A New Breakthrough in Quantum Light Emitters

A New Breakthrough in Quantum Light Emitters

Quantum science has taken a significant leap forward with a groundbreaking development in the field of quantum light emitters. A team of researchers from Los Alamos National Laboratory has successfully generated a stream of circularly polarized single photons using a new approach. This breakthrough has the potential to revolutionize quantum information and communication applications. By stacking two different atomically thin materials, the researchers have achieved a chiral quantum light source without the need for an external magnetic field.

In most cases, circularly polarized light emission requires high magnetic fields, complex nanoscale structures, or spin-polarized carriers. However, the Los Alamos team has taken a different approach with their proximity-effect technique. This method offers the advantages of low-cost fabrication and improved reliability. It eliminates the need for expensive superconducting magnets or intricate photonics structures, making it a more accessible option for future applications.

One of the significant achievements of this research is the combination of two essential components in a single device. By developing a light source capable of generating a continuous stream of single photons with circular polarization, the team has effectively merged two devices into one. This integration simplifies the process and enhances the overall efficiency of quantum information and communication systems.

The researchers at the Center for Integrated Nanotechnologies utilized a single-molecule-thick layer of tungsten diselenide semiconductor stacked onto a thicker layer of nickel phosphorus trisulfide magnetic semiconductor. To further enhance the emission of circularly polarized light, nanometer-scale indentations were created using atomic force microscopy. These indentations, approximately 400 nanometers in diameter, play a crucial role in the overall functionality of the device.

The nanometer-scale indentations on the stacked materials form wells or depressions in the potential energy landscape. When a laser is focused on the stack, electrons from the tungsten diselenide monolayer fall into these depressions, stimulating the emission of single photons. This mechanism provides a controlled and continuous stream of circularly polarized photons.

In addition to stimulating the emission of single photons, the nanoindentations also disrupt the magnetic properties of the underlying nickel phosphorus trisulfide crystal. This disruption creates local magnetic moments that point outward from the materials. These local magnetic moments play a crucial role in circularly polarizing the emitted photons, making them even more valuable for quantum information and communication applications.

The research team conducted several experiments to confirm the viability and effectiveness of their approach. Through high magnetic field optical spectroscopy experiments and measurements of the minute magnetic fields of the local magnetic moments, the team successfully demonstrated their novel method of controlling the polarization state of a single photon stream.

Moving forward, the researchers are exploring ways to modulate the degree of circular polarization of the single photons using electrical or microwave stimuli. This ability to manipulate the polarization state would provide a means of encoding quantum information into the photon stream. Additionally, the team plans to further develop the technology by coupling the photon stream into waveguides to create photonic circuits for an ultra-secure quantum internet.
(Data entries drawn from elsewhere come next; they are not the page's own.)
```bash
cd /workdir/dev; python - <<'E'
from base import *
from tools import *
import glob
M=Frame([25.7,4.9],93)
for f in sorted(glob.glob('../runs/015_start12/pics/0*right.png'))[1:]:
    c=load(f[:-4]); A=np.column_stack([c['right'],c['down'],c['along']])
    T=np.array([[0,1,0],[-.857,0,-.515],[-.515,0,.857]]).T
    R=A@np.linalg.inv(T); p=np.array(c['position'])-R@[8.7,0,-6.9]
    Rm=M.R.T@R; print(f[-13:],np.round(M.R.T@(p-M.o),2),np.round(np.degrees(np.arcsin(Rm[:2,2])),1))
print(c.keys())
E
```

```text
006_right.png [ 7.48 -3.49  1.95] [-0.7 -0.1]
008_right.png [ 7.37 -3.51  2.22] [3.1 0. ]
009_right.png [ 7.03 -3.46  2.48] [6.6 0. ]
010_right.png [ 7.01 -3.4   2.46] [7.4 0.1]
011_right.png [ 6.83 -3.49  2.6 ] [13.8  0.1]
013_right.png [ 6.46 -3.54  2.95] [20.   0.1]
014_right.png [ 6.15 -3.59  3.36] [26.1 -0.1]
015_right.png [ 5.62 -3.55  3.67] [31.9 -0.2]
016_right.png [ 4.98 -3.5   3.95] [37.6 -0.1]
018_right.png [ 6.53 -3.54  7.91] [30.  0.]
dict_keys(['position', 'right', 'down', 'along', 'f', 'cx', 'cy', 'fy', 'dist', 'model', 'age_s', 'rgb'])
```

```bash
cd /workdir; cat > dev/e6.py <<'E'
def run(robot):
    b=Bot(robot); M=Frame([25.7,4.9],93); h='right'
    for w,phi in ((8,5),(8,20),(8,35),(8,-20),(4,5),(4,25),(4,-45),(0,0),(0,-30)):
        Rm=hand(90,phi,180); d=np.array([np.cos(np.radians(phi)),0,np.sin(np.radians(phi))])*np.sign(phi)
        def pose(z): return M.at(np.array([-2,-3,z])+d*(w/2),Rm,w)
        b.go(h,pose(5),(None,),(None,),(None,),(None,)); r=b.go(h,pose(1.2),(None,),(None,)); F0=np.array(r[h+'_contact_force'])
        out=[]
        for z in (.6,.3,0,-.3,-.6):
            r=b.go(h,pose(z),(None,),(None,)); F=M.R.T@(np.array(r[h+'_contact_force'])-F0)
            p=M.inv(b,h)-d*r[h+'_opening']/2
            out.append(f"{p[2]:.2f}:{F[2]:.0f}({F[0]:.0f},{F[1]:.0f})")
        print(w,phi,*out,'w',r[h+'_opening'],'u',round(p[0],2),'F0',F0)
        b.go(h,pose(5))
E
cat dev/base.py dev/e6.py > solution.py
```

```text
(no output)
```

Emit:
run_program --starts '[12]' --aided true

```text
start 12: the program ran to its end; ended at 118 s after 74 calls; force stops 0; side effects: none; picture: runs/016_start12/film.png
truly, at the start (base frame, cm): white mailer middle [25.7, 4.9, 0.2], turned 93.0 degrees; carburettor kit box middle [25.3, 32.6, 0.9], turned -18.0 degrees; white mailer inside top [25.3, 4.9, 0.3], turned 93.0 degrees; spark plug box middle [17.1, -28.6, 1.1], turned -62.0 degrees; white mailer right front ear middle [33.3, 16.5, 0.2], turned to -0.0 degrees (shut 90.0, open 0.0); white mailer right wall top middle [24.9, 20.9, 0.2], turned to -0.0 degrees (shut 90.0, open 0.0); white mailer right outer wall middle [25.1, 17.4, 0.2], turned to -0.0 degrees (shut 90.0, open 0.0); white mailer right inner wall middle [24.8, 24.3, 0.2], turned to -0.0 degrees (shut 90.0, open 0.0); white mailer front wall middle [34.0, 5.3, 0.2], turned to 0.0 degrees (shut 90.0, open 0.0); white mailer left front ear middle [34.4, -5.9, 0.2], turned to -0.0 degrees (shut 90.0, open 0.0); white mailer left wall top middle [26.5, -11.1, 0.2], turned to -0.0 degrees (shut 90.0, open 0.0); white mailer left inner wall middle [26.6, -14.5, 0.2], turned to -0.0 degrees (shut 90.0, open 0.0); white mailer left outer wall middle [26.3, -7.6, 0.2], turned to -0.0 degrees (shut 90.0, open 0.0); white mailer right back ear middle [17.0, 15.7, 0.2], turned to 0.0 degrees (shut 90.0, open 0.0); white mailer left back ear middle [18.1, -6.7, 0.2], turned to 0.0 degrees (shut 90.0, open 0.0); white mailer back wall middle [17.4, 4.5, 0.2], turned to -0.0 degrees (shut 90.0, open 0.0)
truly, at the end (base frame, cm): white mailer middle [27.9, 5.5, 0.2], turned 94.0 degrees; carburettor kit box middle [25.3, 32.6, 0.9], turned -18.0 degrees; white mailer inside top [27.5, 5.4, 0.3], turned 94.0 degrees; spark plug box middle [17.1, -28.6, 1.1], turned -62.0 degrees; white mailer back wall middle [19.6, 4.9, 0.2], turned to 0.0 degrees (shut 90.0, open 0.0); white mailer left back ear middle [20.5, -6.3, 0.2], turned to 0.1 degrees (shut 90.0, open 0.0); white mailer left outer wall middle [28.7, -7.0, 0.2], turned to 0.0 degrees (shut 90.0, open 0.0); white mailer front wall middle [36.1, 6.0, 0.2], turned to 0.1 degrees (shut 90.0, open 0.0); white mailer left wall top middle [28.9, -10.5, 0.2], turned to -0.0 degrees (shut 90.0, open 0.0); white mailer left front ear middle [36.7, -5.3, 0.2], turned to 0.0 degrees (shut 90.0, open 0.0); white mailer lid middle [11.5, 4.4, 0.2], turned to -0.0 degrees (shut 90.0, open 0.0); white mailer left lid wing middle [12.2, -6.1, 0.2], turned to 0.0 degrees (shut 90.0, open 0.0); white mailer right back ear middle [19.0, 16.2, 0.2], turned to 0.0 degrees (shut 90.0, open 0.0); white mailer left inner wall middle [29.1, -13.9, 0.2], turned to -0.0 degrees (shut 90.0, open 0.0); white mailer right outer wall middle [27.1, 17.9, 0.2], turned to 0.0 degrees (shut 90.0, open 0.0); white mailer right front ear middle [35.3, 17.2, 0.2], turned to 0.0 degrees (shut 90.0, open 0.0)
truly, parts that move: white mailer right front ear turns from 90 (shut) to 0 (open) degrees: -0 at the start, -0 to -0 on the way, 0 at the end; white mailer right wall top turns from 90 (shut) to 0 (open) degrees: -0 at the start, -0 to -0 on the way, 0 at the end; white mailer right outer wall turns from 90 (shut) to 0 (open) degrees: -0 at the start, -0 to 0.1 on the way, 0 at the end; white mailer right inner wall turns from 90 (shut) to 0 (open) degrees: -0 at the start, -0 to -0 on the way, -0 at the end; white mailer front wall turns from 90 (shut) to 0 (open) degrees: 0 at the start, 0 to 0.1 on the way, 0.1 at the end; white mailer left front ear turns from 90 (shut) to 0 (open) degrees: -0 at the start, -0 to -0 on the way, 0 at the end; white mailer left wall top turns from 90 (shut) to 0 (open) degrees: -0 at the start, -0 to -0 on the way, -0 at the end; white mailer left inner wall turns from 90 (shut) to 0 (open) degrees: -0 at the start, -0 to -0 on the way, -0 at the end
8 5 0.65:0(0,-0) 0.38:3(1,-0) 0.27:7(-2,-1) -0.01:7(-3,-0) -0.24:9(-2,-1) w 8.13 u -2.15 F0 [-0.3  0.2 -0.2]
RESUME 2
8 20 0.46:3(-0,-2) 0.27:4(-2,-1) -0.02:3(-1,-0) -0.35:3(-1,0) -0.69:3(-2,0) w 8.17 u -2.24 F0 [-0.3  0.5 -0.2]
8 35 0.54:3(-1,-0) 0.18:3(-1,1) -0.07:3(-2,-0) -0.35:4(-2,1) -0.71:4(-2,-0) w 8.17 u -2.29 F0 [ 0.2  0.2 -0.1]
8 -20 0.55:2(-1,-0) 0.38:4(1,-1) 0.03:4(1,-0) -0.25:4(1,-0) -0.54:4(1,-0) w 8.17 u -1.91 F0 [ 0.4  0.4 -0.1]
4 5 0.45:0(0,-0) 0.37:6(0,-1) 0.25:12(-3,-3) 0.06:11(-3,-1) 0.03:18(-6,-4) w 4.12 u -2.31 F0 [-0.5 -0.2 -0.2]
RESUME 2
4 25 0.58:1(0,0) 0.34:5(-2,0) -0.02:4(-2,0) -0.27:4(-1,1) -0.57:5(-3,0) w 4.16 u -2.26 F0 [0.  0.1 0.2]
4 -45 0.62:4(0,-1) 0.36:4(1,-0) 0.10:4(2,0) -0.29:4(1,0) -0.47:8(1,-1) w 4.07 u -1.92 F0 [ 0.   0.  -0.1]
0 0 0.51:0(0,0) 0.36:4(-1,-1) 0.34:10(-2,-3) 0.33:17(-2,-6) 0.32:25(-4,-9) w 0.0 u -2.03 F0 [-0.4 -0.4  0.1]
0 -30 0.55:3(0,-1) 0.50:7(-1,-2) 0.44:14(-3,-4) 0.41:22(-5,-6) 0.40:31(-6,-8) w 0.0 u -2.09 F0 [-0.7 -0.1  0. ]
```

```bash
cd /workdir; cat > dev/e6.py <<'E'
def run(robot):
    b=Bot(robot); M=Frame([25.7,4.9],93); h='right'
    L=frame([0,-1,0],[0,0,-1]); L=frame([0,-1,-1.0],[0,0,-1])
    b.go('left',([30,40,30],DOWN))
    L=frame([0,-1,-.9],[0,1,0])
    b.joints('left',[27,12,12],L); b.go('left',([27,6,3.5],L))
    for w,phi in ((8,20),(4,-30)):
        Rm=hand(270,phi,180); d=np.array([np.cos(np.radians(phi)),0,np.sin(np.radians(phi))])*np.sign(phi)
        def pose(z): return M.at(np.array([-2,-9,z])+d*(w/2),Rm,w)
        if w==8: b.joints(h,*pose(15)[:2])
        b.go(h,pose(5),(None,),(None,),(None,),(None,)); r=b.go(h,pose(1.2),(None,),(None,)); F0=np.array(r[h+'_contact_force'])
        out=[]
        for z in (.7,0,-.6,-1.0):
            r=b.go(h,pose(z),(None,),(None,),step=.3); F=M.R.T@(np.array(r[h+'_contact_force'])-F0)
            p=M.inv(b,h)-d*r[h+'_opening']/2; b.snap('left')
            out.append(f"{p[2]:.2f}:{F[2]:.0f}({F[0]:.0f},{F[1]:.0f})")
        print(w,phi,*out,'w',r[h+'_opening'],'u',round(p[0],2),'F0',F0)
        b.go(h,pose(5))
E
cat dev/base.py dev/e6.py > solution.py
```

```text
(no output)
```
The successful generation of circularly polarized single photons without the need for an external magnetic field represents a significant breakthrough in the field of quantum light emitters. The low-cost fabrication, reliability, and integration of two essential components in a single device make this approach highly promising for future quantum information and communication systems. With further advancements, the potential for a secure and efficient quantum internet becomes more tangible. The future of quantum technology is brighter than ever, thanks to the ingenuity and dedication of researchers at Los Alamos National Laboratory.